Scientists from the Commonwealth Scientific and Industrial Research Organisation (CSIRO) made the find in the resource-rich Kalgoorlie region of Western Australia, which was the site of a major gold rush in the late 1800s.
Geochemist Mel Lintern said it appeared the trees sucked up the gold particles from 30 metres (100 feet) below the ground through their roots.
"The eucalypt acts as a hydraulic pump -- its roots extend tens of metres into the ground and draw up water containing the gold," he said.
"As the gold is likely to be toxic to the plant, it's moved to the leaves and branches where it can be released or shed to the ground."
In research published in the journal Nature Communications, the CSIRO said the leaf particles themselves would not trigger a new gold rush as they measure just a fifth the width of a human hair and are visible only through advanced X-ray imaging.
Researchers involved in the study estimated it would take the gold from 500 eucalyptus trees to make a single wedding band.
But they said the discovery presented a gilt-edged opportunity to improve the exploration methods used to search for gold, making them more efficient and environmentally friendly.
"This link between... vegetation growth and buried gold deposits could prove instrumental in developing new technologies for mineral exploration," they said.
New discoveries of gold have fallen by 45 percent in the past decade, while prices have skyrocketed as reserves steadily dwindle -- the cost of the yellow metal shot up by 482 percent between December 2000 and March this year.
The CSIRO said scientists could use a technique known as "biogeochemical sampling" to give an indication of the presence of gold.

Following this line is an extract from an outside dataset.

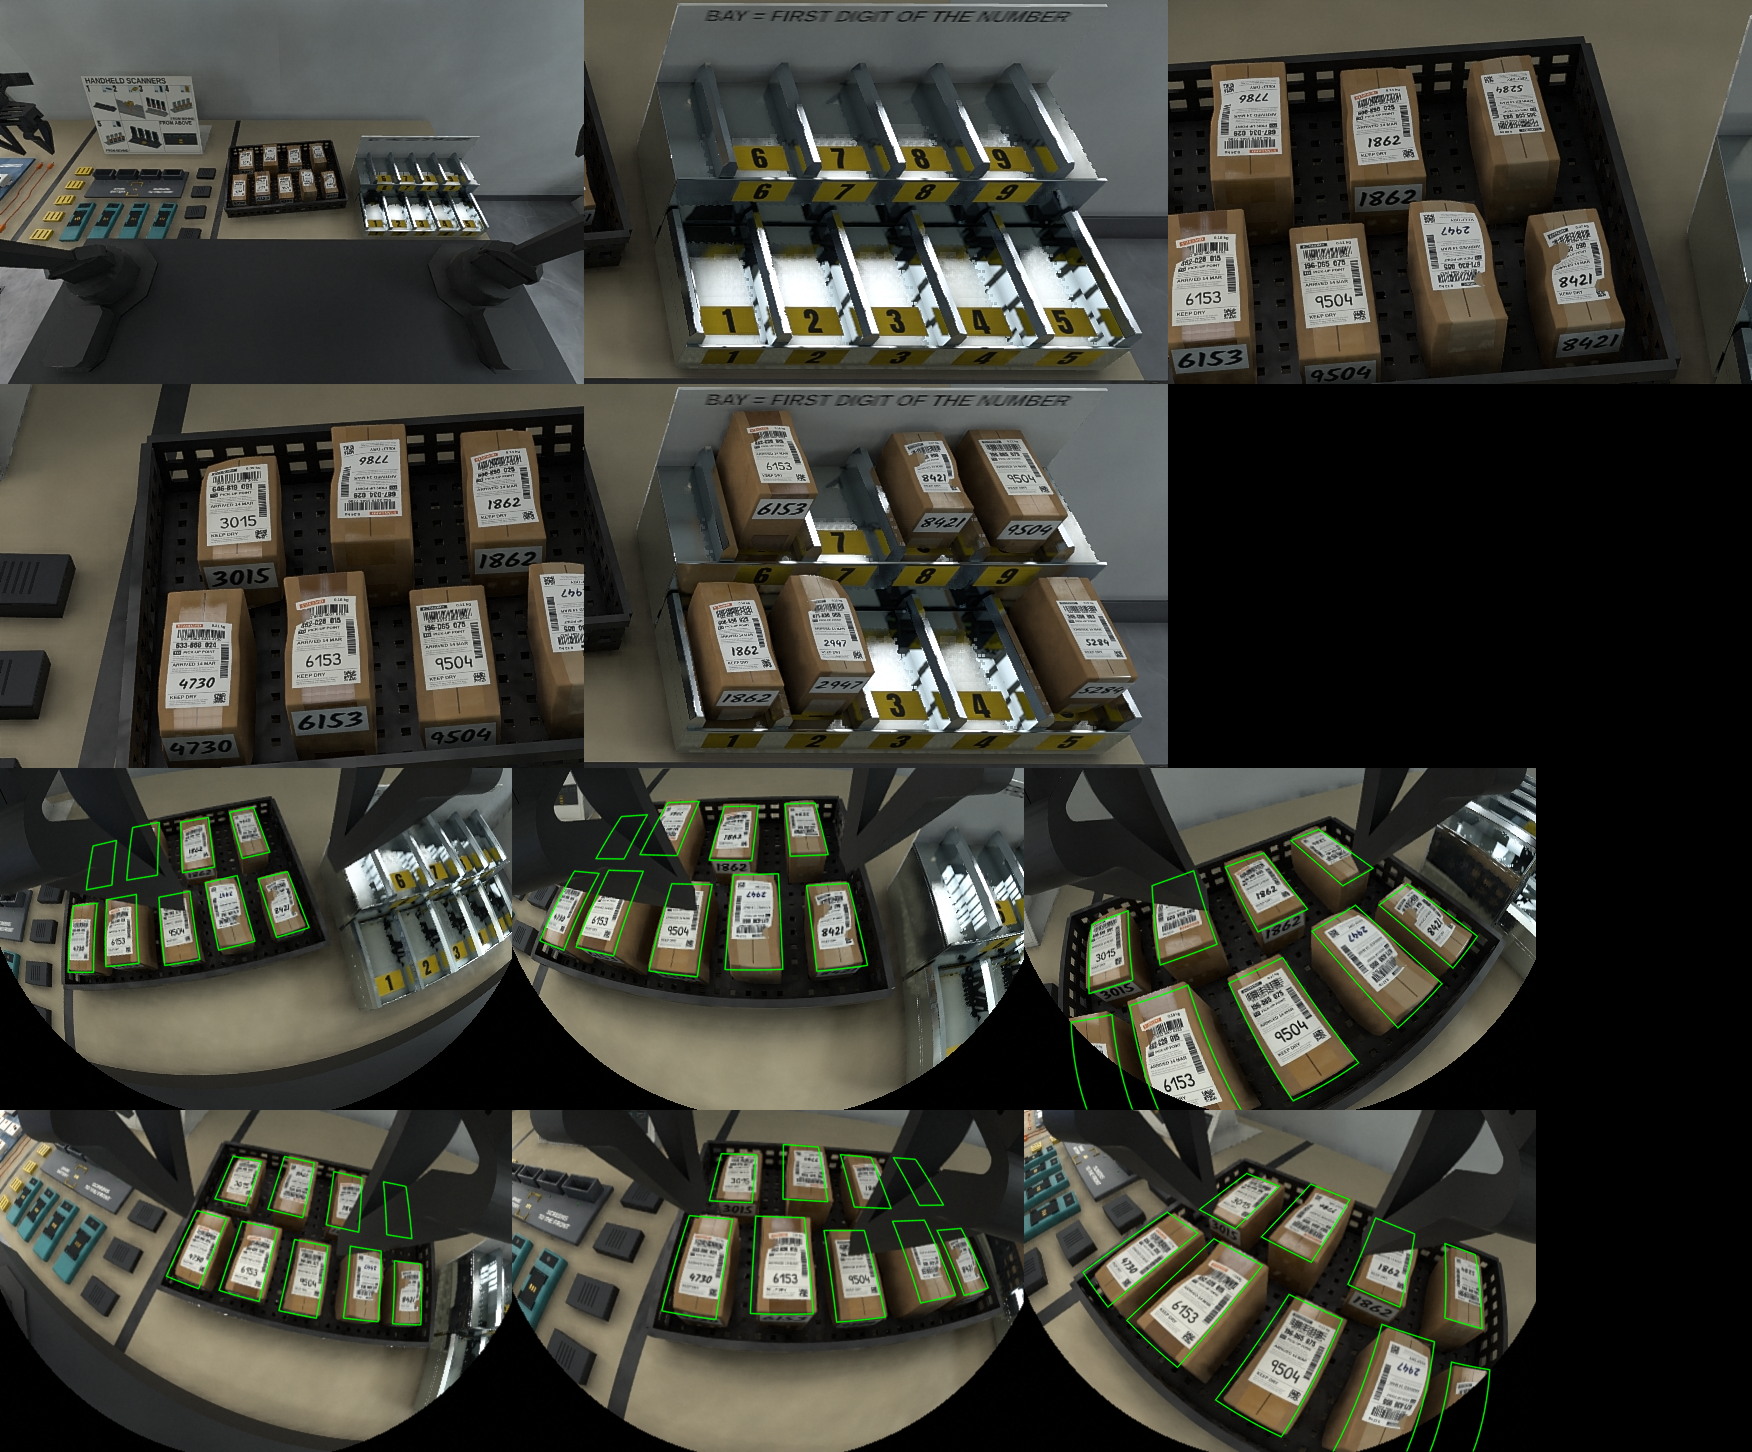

"By sampling and analysing vegetation for traces of minerals, we may get an idea of what's happening below the surface without the need to drill," Lintern said.
"It's a more targeted way of searching for minerals that reduces costs and impact on the environment."
He said the method could also be used to find other metals such as zinc and copper.
Nigel Radford, a geochemist who has been involved in gold exploration for decades in Western Australia, said the discovery was a world-first with major implications for prospectors.
"A lot of this stuff has been speculated about for some time, but the identification of the gold particles in the leaf materials is completely convincing and very, very important for the future of mineral exploration," he told the Australian Broadcasting Corporation.
According to the World Gold Council, more than 174,000 tonnes of gold have been extracted from Earth since the dawn of civilisation.
In 2011, the US Geological Survey estimated there were 51,000 tonnes of gold left in reserve in the world.
Radford said using biogeochemical sampling had the potential to make searching for gold deposits much easier.
"If you can sample on-surface, it saves all the cost and all the time involved in drilling holes," he said.
Sixty percent of gold becomes jewellery, but it is also a crucial component in electronics and is used in medical technology, including for cancer treatment.